Here is my list of the top ten American loyalist military officers listed by rank and alphabetic order within rank.  To be included, loyalist officers had to be born or reside in North America before the outbreak of the revolution.  This excludes obvious favorites like Banastre Tarleton and John Graves Simcoe, both of whom were British born and began their career as regular army officers.  Although several of my top ten loyalist officers were pre-war Crown political leaders, I also excluded politicians such as New Jersey Governor William Franklin who did not serve in military commands.

Often loyalists were given military commissions based upon their ability to recruit soldiers to the British cause. Several of the leaders focused on gathering intelligence through raiding patriot territories and operating spy networks.  Only Benedict Arnold and Joseph Brant were well known for their exploits on the revolutionary battlefield.

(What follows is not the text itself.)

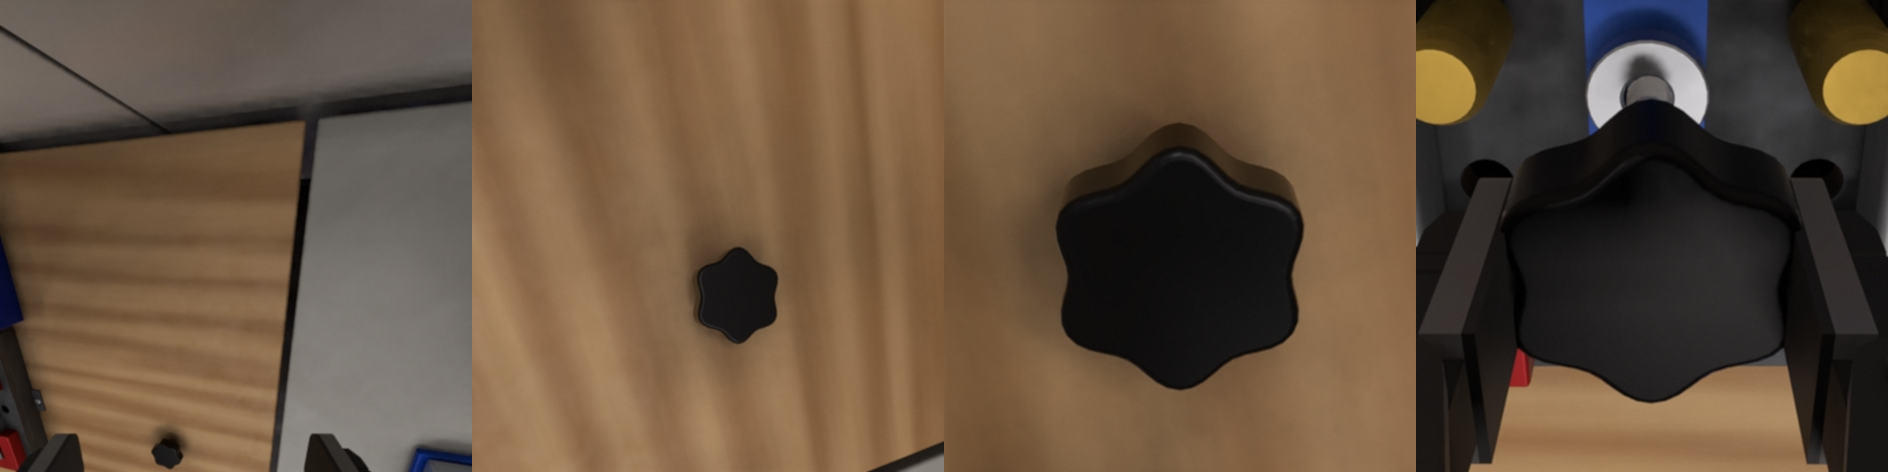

Due to the protection offered by British forces and bases in New York City and Canada, eight of the top ten loyalist leaders were based in the northern theater. All left the United States after the war and many became successful in Canada, Britain or other British colonies.

Brigadier General Benedict Arnold

Due to his infamous defection to the British, Benedict Arnold is probably the most well known American Loyalist military leader. Arnold defected on September 24, 1780 and was commissioned a Brigadier General in the Provincial Forces.[2]

His battlefield exploits on behalf of the patriot cause at Quebec, Valcour Island and Saratoga were publically renowned and respected by the British.  Initially, General Sir Henry Clinton had confidence in his military command abilities and sought ways to exploit his newfound leader.  Arnold’s first British assignment was a raid on Portsmouth and Richmond, Virginia that was of little strategic or tactical value.  A few months later he led an assault on Groton and New London, Connecticut that captured Fort Griswold, but at a higher casualty rate than expected.   As a result, British officers did not think he was a very good battlefield commander.  After these meaningless raids, Arnold traveled in 1782 to London, never to return to service in the British Army.[3]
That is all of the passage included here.